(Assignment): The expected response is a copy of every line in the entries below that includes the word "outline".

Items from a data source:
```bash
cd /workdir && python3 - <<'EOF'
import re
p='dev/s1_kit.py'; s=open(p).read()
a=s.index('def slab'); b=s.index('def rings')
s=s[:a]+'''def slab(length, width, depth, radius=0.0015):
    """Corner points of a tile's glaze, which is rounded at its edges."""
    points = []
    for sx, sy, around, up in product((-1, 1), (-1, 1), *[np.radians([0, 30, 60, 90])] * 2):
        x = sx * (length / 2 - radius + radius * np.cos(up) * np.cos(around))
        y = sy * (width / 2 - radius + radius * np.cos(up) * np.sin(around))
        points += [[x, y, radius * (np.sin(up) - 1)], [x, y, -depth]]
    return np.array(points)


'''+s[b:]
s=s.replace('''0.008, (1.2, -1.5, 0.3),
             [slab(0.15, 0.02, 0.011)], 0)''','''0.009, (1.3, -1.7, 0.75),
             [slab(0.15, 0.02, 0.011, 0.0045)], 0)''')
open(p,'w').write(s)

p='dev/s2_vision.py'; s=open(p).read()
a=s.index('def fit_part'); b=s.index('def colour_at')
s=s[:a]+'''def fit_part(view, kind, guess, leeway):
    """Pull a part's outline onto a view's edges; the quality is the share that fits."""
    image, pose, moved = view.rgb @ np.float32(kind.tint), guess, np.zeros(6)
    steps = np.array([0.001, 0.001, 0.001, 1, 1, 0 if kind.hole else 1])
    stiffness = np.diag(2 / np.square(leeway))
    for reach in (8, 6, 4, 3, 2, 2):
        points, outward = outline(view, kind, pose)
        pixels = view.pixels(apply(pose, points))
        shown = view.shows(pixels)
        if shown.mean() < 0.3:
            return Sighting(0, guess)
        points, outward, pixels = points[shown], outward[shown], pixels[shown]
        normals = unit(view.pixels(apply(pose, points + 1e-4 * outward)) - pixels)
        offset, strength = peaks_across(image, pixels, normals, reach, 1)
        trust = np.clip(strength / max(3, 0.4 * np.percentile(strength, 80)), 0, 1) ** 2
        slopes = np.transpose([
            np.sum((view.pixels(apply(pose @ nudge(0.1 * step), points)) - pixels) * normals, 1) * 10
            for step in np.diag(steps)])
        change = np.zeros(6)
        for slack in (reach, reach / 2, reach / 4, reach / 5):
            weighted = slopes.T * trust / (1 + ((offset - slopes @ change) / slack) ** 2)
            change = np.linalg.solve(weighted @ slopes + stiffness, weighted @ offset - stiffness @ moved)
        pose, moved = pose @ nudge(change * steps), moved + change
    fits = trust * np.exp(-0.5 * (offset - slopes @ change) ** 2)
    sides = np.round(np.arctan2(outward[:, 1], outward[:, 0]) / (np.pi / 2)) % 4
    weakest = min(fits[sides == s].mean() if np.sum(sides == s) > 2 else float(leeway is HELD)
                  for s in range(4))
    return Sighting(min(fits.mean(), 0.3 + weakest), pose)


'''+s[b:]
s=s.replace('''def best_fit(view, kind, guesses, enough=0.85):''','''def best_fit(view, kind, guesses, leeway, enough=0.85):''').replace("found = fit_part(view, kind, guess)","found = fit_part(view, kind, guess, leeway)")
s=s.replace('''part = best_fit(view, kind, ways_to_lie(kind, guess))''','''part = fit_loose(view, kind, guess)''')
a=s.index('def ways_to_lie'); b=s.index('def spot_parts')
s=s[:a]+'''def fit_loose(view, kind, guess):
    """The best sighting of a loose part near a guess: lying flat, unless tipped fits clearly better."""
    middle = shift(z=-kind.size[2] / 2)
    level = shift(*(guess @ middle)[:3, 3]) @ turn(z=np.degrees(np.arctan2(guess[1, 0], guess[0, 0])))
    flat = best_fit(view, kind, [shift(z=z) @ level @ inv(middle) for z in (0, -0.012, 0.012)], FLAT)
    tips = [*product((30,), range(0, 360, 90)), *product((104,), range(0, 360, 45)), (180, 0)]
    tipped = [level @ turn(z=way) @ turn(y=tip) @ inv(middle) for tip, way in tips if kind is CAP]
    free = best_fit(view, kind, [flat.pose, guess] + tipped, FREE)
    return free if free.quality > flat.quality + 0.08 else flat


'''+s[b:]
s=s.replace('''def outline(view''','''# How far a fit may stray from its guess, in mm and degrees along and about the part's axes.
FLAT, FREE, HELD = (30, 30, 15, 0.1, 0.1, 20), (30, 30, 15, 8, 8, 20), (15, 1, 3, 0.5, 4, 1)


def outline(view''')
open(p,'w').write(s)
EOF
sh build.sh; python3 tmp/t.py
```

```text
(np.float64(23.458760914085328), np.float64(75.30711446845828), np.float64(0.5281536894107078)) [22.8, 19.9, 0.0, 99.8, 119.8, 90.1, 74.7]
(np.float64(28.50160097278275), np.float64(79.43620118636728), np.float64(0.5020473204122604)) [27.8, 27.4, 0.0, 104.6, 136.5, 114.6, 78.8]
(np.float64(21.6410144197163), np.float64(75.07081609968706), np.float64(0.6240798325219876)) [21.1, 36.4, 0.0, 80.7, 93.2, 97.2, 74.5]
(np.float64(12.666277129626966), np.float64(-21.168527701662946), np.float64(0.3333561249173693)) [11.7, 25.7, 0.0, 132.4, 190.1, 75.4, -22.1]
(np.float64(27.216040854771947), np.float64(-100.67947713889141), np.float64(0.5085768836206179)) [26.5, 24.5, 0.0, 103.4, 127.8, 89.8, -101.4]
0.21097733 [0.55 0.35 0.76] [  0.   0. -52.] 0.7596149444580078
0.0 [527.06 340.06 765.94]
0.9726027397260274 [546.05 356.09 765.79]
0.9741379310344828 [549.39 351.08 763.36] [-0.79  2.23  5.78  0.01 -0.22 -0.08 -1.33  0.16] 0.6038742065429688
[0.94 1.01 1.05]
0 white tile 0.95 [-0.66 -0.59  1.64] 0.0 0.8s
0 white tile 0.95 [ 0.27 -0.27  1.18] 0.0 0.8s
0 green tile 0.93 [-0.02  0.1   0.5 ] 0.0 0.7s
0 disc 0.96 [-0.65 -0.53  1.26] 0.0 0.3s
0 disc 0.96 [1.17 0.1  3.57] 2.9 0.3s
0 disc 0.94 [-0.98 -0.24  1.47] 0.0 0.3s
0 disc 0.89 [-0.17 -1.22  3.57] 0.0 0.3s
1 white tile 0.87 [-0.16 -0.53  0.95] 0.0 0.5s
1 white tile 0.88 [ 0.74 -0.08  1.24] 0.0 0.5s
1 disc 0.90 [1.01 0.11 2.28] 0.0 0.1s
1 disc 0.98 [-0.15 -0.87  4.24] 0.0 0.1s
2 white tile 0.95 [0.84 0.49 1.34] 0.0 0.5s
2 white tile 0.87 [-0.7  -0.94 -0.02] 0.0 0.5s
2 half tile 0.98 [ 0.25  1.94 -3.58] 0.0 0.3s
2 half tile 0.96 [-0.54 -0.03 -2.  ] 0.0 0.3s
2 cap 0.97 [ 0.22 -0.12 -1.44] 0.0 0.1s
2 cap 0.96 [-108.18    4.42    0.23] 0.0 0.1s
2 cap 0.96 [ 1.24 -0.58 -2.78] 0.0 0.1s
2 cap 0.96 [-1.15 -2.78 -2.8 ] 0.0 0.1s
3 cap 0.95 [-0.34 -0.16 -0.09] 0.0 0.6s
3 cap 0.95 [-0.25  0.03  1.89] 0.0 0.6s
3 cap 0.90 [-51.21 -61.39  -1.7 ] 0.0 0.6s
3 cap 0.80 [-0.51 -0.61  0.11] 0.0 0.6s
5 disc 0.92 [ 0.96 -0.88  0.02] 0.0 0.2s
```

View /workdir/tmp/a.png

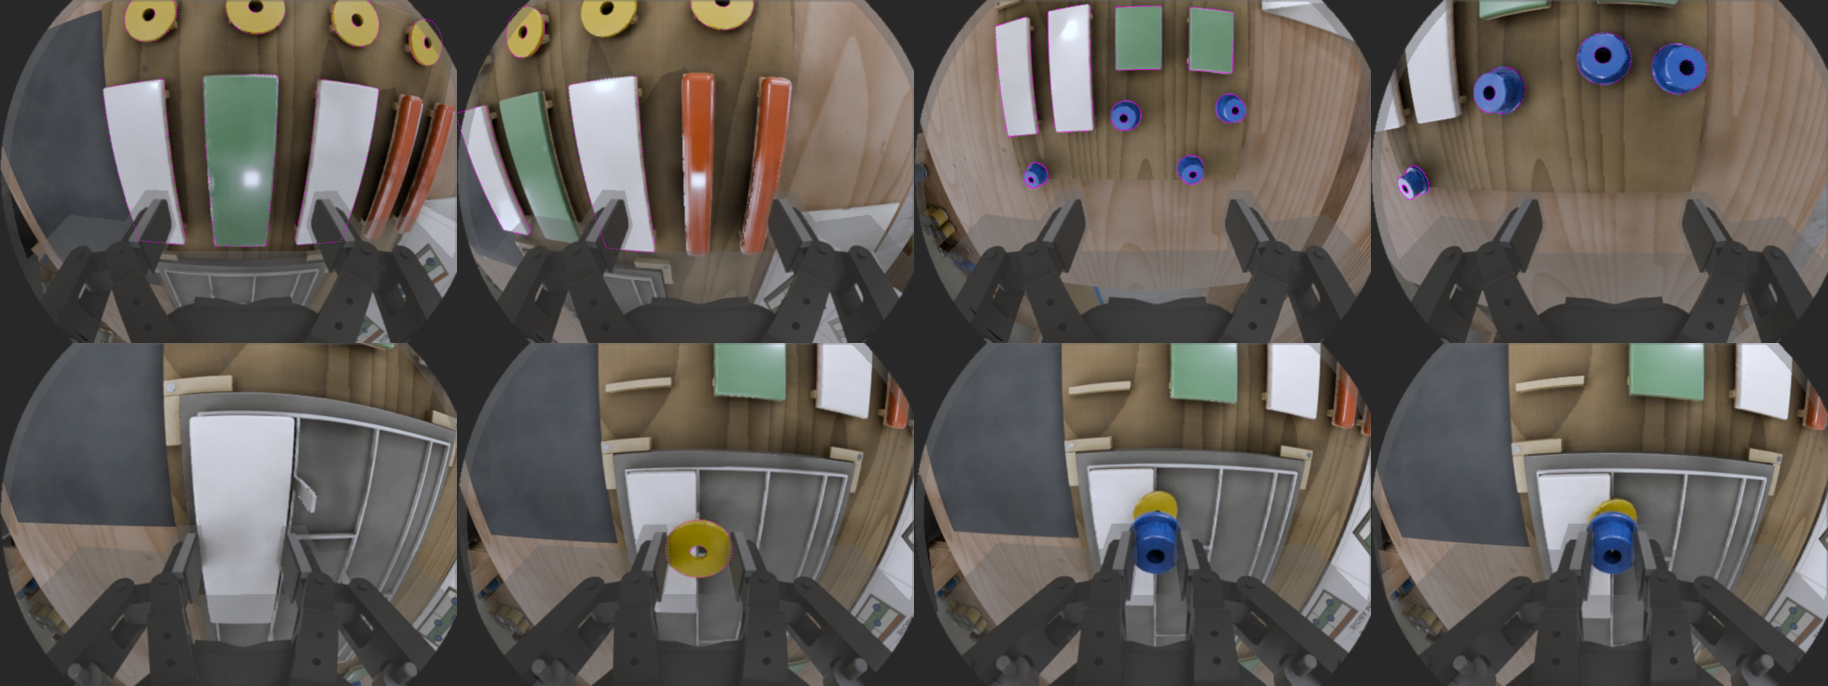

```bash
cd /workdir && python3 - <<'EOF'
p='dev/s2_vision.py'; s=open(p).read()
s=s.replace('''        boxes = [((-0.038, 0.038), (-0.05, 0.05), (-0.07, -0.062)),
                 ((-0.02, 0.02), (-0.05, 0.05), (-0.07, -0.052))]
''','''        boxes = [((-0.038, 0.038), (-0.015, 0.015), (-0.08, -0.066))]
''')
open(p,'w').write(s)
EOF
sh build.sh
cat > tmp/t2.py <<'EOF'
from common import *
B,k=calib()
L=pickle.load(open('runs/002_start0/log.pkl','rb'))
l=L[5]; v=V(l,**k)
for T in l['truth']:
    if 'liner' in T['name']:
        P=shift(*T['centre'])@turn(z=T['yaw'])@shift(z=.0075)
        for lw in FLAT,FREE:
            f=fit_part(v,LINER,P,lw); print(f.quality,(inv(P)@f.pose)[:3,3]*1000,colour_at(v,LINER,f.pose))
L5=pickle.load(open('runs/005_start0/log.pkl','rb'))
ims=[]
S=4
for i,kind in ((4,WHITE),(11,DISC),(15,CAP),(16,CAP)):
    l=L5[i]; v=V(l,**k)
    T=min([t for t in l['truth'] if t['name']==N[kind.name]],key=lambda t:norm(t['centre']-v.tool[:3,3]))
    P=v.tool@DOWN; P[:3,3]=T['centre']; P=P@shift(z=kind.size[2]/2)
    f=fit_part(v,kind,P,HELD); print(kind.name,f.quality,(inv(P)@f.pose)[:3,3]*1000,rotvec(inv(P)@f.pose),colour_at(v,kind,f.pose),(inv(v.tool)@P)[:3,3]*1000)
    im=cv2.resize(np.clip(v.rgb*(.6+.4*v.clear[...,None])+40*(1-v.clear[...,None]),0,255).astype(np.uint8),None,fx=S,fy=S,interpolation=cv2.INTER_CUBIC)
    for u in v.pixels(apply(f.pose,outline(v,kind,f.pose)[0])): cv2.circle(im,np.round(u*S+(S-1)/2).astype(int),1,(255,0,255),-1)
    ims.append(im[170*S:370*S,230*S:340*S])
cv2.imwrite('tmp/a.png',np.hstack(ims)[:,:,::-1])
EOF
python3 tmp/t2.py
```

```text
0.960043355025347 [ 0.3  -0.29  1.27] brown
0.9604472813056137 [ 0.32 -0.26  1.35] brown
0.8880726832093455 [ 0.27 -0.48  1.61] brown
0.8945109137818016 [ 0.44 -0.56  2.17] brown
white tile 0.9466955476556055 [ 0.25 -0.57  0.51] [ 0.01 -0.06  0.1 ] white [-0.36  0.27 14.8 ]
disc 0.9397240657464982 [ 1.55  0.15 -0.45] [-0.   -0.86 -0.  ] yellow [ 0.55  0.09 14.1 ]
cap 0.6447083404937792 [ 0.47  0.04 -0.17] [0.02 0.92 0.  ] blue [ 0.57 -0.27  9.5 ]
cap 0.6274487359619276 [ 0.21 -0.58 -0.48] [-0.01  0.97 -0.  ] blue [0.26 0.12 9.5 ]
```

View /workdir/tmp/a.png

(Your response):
    """Pull a part's outline onto a view's edges; the quality is the share that fits."""
        points, outward = outline(view, kind, pose)
s=s.replace('''def outline(view''','''# How far a fit may stray from its guess, in mm and degrees along and about the part's axes.
def outline(view''')
    for u in v.pixels(apply(f.pose,outline(v,kind,f.pose)[0])): cv2.circle(im,np.round(u*S+(S-1)/2).astype(int),1,(255,0,255),-1)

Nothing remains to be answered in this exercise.